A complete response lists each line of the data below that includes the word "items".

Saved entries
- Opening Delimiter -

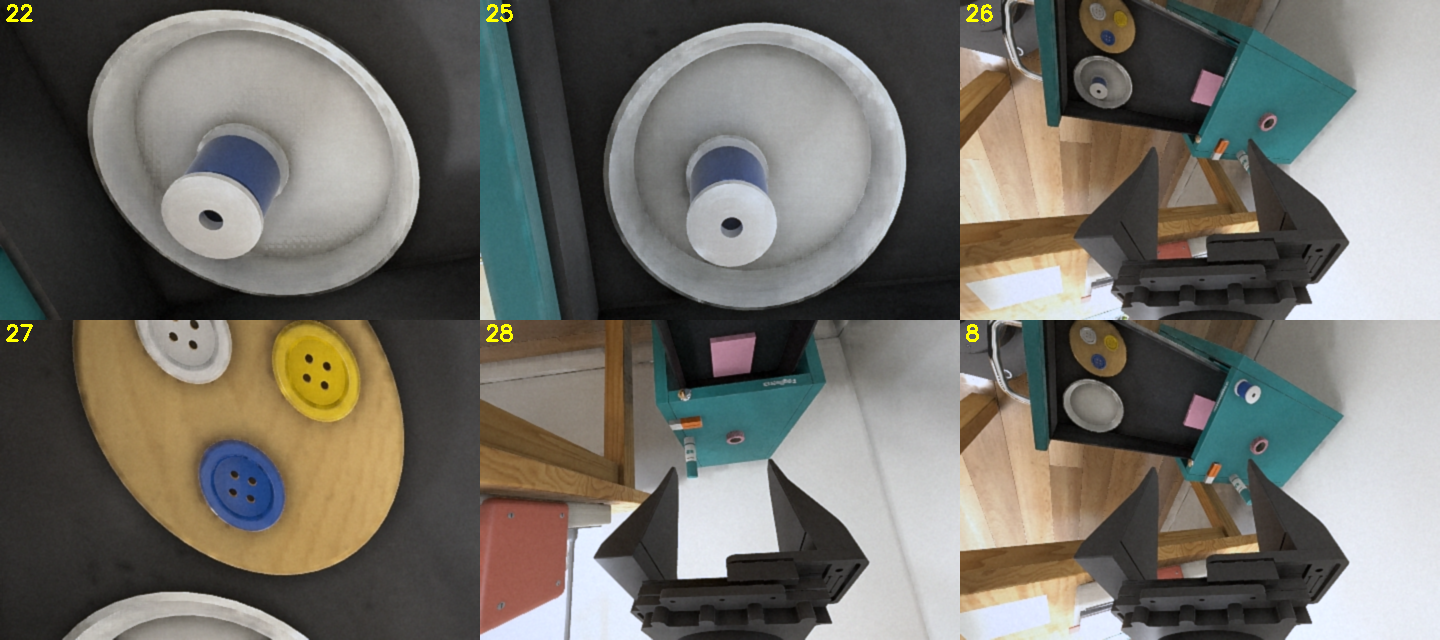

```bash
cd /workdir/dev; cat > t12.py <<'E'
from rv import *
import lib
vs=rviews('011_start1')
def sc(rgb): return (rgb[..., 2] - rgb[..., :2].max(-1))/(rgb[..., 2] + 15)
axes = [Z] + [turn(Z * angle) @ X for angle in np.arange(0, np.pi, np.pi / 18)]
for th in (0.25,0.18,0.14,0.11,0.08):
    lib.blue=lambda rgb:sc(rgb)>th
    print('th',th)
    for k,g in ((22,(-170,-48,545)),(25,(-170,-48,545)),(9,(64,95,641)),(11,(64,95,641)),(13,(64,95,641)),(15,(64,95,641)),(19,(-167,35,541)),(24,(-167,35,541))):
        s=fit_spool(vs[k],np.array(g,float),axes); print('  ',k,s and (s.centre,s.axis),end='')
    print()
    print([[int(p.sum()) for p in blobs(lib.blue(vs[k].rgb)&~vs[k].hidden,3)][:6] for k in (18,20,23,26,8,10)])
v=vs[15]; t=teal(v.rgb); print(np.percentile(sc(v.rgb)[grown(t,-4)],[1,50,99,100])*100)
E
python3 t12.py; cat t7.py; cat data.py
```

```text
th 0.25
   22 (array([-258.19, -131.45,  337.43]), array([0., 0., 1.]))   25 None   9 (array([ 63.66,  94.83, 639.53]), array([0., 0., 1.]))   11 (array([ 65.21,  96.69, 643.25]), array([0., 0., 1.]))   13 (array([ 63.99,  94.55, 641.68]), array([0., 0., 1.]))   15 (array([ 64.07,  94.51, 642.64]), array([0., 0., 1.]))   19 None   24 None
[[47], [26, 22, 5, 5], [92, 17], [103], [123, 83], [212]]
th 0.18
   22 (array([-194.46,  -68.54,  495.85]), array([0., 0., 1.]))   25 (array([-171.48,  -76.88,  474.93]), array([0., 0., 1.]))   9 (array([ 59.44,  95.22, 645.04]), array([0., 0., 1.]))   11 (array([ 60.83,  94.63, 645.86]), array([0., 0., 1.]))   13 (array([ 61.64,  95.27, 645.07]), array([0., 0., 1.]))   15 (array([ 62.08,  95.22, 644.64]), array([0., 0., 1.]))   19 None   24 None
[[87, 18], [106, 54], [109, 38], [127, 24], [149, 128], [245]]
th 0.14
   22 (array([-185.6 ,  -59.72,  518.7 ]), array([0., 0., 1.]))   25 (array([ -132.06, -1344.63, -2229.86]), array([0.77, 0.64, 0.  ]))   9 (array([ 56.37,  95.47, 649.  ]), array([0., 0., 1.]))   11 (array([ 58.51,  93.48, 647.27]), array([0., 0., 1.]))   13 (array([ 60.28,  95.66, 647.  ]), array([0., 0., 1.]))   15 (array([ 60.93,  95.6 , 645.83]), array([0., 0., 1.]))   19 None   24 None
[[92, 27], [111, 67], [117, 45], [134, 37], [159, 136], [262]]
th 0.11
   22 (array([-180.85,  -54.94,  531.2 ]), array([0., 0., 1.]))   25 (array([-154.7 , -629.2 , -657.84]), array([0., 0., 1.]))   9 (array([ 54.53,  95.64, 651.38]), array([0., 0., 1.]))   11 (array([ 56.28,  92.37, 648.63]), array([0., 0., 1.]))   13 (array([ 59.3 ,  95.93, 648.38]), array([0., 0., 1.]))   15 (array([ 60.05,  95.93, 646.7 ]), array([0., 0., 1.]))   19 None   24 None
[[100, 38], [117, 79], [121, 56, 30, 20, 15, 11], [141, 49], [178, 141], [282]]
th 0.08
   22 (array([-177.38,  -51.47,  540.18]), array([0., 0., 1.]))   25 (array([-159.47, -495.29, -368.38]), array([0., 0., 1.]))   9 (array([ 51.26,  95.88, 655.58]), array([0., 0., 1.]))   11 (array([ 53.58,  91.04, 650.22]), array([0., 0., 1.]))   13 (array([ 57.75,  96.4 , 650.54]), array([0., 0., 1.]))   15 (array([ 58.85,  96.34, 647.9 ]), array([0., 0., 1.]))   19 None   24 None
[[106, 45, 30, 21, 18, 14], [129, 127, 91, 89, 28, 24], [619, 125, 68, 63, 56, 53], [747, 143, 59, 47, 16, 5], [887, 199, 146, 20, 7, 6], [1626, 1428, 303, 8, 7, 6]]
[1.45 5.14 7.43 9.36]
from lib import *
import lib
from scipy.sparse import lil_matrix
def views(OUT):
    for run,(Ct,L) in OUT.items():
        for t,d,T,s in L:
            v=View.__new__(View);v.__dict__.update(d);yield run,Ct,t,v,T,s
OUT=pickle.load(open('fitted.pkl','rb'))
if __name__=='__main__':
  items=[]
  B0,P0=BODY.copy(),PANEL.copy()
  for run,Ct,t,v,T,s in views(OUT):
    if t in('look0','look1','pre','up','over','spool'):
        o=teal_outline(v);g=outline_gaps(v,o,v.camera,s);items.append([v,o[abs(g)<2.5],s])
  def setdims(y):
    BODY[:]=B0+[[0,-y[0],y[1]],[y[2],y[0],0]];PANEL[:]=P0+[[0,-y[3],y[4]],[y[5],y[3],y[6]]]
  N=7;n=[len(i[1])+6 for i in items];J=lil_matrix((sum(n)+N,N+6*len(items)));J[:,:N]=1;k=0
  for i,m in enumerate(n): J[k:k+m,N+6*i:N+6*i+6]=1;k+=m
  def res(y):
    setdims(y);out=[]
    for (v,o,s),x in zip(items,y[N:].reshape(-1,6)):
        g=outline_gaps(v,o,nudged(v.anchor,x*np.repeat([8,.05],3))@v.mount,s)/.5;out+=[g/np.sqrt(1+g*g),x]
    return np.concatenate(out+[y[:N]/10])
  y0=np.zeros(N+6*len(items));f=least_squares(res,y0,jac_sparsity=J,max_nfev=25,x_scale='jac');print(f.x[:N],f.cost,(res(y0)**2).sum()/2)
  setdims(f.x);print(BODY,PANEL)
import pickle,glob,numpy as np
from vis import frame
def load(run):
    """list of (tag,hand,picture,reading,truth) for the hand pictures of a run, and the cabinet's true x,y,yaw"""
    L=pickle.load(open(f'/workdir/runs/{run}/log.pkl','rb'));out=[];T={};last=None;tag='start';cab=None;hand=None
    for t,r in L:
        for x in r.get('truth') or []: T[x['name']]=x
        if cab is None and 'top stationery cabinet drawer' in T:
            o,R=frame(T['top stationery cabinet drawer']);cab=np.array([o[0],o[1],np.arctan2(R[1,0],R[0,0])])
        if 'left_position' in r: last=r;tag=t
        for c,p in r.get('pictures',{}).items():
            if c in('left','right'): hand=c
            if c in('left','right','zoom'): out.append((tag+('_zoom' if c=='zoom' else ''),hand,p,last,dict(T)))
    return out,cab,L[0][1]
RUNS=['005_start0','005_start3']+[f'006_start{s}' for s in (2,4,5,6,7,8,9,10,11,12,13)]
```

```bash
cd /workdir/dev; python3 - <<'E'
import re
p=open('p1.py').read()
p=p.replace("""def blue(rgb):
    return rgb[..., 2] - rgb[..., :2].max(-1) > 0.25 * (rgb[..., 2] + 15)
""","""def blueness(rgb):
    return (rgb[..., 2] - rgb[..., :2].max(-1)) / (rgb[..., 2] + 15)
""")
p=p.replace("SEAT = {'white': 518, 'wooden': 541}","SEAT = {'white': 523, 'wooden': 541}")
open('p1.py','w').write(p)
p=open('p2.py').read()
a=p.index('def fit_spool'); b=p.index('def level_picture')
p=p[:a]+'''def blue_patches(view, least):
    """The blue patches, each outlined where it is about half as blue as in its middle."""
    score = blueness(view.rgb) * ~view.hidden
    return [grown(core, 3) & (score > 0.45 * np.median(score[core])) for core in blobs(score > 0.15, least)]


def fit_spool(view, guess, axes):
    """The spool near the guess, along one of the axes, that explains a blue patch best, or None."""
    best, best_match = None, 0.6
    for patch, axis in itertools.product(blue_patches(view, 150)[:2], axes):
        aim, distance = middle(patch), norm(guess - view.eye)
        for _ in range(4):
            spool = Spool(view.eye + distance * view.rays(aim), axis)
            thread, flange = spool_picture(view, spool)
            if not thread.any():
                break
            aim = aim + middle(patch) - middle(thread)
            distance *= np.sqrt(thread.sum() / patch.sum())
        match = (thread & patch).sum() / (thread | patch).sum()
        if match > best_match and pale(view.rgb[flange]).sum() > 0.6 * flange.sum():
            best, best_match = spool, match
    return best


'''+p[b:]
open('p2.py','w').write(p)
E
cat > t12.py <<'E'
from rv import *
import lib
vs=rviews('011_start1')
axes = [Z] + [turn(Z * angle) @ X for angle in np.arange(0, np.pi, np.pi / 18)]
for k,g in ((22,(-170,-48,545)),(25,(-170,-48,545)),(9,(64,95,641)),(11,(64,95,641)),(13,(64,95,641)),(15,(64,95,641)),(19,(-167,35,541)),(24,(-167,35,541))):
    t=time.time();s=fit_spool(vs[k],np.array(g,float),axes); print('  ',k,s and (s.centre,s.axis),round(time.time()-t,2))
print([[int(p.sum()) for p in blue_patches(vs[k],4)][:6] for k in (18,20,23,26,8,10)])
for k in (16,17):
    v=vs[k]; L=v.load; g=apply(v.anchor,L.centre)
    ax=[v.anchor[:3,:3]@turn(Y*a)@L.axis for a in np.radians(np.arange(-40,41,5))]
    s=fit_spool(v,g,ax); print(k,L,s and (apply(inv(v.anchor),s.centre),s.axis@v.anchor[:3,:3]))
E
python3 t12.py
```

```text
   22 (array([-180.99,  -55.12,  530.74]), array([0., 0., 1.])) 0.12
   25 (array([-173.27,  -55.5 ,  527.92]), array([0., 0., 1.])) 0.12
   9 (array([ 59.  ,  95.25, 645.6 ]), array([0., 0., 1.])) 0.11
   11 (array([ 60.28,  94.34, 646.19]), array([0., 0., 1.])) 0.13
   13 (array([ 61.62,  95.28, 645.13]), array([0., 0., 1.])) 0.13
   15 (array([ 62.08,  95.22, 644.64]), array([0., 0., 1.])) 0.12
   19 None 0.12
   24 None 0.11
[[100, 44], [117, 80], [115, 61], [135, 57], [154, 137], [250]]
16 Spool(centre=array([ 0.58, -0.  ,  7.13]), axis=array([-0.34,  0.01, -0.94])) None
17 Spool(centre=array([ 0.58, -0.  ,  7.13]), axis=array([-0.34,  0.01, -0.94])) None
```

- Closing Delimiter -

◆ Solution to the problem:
    for run,(Ct,L) in OUT.items():
  items=[]
        o=teal_outline(v);g=outline_gaps(v,o,v.camera,s);items.append([v,o[abs(g)<2.5],s])
  N=7;n=[len(i[1])+6 for i in items];J=lil_matrix((sum(n)+N,N+6*len(items)));J[:,:N]=1;k=0
    for (v,o,s),x in zip(items,y[N:].reshape(-1,6)):
  y0=np.zeros(N+6*len(items));f=least_squares(res,y0,jac_sparsity=J,max_nfev=25,x_scale='jac');print(f.x[:N],f.cost,(res(y0)**2).sum()/2)
        for c,p in r.get('pictures',{}).items():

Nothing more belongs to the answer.